Spring 2024 - Now

Active Contributors: Professor Philip S. Thomas Professor Ravi Karkar Professor VP Nguyen Tung Le Paul Davis Ryan Boldi

Codebase contribution: Write 2600+ lines of C# code across 32 files

Research Objective

This study investigates the optimal audio encoding methods for spatial information to enhance environmental awareness through sound. The research specifically focuses on developing and evaluating different approaches to convey room-scale spatial information through audio cues, enabling users to understand their surroundings without visual input.

Experimental Setup

The study utilizes wired headphones in a controlled indoor environment to ensure consistent motion controller tracking and audio quality. The testing environment consists of randomly selected preset rooms within a 12x12 foot boundary, incorporating a safety guard offset of 1-2 feet. This setup enables controlled testing while maintaining ecological validity.

Methodology

The research employs a comprehensive testing protocol divided into pre-test qualification and main test phases. The pre-test phase evaluates subjects' basic spatial audio perception abilities through various tasks, including pointing to static and moving audio sources in both 2D and 3D space.
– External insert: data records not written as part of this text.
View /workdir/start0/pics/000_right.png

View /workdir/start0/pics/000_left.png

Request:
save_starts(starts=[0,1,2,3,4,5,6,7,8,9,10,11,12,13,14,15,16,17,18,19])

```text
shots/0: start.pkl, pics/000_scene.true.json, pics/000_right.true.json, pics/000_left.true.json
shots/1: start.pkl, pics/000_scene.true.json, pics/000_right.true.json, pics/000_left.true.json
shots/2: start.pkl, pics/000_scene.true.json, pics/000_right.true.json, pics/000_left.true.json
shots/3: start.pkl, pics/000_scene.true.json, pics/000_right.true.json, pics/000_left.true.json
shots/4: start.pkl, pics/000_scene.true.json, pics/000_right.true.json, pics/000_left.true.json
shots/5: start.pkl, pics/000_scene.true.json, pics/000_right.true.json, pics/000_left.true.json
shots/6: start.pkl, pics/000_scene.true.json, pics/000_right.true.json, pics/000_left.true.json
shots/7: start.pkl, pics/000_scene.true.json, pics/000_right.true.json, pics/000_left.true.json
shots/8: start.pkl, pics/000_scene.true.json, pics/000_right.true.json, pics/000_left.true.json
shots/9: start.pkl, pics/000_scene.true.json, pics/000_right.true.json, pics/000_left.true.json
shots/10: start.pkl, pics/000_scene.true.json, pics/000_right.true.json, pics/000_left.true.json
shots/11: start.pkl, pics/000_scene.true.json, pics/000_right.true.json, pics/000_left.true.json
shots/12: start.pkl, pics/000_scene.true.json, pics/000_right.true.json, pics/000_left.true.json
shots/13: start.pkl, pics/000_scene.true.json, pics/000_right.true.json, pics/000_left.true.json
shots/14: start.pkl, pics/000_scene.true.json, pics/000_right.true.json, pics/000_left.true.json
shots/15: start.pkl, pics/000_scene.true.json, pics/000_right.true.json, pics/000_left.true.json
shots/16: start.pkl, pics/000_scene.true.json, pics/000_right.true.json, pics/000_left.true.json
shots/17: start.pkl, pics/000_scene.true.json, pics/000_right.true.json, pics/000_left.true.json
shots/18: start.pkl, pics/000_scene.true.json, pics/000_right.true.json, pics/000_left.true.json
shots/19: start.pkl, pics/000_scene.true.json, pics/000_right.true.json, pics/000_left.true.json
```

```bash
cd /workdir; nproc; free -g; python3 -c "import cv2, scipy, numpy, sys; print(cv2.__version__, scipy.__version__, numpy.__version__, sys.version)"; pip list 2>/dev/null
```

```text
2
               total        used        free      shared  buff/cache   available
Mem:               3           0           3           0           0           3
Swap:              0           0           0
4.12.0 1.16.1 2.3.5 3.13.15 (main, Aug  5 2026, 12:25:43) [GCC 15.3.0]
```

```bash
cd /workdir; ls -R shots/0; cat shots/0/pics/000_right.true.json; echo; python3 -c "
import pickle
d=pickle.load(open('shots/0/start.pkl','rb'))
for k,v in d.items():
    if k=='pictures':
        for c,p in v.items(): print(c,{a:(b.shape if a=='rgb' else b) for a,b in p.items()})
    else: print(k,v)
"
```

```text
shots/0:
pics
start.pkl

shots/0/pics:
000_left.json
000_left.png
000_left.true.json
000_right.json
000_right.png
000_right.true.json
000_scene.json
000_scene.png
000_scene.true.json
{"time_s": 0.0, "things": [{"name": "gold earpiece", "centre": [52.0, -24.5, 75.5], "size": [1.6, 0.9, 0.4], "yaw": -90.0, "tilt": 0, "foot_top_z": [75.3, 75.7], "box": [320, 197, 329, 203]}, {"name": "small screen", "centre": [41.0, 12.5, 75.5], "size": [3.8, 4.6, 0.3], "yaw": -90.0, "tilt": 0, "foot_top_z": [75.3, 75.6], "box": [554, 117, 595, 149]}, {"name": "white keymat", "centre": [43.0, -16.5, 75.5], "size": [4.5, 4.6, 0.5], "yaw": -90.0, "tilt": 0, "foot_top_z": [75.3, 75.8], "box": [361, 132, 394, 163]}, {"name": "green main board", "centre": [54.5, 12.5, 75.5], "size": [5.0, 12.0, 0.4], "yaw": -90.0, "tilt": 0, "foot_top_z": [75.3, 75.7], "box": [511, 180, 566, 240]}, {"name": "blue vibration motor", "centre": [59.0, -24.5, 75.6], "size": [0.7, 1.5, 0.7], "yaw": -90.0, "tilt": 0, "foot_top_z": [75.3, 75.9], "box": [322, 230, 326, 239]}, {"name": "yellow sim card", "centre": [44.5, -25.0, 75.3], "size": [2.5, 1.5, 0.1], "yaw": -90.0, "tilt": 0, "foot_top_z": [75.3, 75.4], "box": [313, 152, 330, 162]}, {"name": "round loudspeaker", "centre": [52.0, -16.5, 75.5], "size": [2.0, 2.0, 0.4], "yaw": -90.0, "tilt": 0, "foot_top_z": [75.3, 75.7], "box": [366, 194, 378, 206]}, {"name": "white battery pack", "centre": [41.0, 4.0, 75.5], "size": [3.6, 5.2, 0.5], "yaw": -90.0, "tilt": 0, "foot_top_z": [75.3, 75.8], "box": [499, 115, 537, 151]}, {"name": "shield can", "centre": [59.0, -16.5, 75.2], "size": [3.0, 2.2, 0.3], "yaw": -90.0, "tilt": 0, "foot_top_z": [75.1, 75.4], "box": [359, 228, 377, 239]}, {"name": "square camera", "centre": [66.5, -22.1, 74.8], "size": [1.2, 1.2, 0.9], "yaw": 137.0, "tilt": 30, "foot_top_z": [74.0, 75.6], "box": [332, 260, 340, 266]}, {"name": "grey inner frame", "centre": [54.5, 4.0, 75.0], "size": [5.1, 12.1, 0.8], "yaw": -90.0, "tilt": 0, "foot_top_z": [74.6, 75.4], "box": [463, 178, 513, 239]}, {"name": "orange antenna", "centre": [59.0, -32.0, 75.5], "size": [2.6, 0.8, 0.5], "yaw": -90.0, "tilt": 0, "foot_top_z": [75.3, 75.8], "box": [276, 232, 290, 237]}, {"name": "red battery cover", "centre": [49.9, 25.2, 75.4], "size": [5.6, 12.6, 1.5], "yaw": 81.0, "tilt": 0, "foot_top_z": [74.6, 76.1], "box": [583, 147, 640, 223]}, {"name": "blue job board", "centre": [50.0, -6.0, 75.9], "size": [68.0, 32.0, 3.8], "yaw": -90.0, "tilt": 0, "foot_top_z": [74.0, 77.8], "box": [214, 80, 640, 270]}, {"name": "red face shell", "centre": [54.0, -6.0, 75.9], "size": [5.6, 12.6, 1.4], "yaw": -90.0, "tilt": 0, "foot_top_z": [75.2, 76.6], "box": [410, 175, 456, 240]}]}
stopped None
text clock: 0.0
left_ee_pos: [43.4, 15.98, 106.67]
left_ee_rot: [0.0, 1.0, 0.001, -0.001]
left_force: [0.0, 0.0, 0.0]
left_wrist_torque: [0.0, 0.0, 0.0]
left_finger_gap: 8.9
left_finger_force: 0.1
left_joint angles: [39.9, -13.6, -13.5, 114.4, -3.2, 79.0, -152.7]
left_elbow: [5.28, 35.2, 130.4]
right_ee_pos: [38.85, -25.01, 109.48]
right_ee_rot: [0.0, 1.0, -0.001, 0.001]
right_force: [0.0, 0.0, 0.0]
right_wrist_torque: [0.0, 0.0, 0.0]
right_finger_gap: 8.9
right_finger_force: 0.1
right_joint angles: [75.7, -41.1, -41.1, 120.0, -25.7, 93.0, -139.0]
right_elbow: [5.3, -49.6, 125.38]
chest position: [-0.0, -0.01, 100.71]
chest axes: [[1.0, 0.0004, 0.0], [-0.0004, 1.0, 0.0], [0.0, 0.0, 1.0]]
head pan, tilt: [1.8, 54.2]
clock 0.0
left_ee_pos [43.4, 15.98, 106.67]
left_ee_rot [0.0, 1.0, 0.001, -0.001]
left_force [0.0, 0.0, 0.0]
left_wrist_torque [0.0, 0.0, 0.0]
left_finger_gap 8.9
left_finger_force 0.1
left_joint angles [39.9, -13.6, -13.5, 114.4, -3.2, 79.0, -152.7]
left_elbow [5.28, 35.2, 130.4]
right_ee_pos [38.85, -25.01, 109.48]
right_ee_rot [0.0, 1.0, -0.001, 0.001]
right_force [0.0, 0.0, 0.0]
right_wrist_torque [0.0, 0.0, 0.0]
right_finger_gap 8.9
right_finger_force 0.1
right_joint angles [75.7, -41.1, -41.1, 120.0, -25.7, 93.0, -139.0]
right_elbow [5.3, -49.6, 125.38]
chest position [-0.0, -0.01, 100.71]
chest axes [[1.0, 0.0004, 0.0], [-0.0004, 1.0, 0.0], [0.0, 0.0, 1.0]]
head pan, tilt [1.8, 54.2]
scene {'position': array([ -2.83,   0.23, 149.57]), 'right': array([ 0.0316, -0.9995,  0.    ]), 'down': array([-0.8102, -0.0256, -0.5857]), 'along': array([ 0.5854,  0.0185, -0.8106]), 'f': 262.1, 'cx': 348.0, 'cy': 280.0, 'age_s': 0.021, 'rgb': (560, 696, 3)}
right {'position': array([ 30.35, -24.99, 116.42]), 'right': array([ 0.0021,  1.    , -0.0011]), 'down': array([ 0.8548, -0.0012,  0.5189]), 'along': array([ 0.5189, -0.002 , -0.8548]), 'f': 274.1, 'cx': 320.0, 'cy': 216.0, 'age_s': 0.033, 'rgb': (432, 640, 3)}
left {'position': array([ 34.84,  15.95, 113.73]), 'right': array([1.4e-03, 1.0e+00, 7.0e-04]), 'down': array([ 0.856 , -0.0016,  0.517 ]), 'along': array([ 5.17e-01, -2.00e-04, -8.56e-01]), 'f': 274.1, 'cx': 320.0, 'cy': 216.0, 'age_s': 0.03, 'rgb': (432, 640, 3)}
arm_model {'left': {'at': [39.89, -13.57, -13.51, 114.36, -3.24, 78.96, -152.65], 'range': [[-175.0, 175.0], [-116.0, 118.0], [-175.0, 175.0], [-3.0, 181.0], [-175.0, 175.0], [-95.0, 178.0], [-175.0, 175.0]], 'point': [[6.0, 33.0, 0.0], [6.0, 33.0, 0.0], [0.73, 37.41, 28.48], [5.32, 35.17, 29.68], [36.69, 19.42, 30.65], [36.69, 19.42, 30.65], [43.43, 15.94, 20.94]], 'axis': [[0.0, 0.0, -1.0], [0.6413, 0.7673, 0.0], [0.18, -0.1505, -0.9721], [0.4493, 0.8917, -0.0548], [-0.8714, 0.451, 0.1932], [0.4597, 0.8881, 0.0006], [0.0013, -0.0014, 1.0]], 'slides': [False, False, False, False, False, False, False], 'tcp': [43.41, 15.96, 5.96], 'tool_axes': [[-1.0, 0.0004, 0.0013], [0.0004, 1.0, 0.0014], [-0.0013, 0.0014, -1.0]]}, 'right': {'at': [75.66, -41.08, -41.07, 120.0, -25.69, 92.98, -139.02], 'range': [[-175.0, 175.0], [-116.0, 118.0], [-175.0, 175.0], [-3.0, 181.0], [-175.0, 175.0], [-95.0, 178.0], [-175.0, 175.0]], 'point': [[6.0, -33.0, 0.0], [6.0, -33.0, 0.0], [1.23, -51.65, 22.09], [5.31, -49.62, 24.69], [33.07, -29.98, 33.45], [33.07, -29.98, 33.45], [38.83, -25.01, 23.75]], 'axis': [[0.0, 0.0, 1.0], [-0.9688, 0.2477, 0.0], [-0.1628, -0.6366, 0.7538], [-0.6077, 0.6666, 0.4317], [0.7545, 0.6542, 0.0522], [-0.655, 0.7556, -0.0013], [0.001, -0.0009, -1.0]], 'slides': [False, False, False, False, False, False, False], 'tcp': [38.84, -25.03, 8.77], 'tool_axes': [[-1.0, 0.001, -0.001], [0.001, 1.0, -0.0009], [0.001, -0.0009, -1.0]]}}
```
The main test phase involves three distinct scenarios: Stationary, Line, and Studio, where subjects navigate virtual environments and interact with objects using different audio encoding methods.

Audio Encoding Methods

Two primary encoding approaches were developed, each with three distinct variations: 1) Growing Sphere Method: Features time-based distance indication with three variations: basic timing, pitch-distance mapping, and pitch-elevation mapping. 2) Environmental Sound Method: Implements three different approaches to wall and object sonification: sequential sound emission, constant sound emission, and on-demand sound emission (echolocation-style).

Spatial-Audio Mapping

The study explores various mappings between spatial properties (distance, elevation) and sound properties (pitch, delay, amplitude). Multiple mapping configurations are investigated, including direct one-to-one relationships and more complex transformations. For example, specific implementations include mapping elevation to frequency (6000Hz for high elevation with +10dB amplitude, adjusted accordingly for lower elevations) and various distance-to-sound parameter relationships.

Key Findings

Preliminary results demonstrate that in stationary testing conditions, subjects exhibited approximately twice the accuracy in horizontal position determination compared to vertical position identification when utilizing Meta's native HRTFs. This indicates a significant disparity in spatial audio perception between horizontal and vertical planes.

Impact and Applications

This ongoing research holds substantial potential for assistive technology, enabling enhanced independent spatial navigation for visually impaired individuals through intuitive auditory feedback, as well as safety applications providing supplementary spatial awareness systems with 360-degree environmental perception. The research continues to progress, with implications for both assistive technology development and broader applications in spatial awareness enhancement.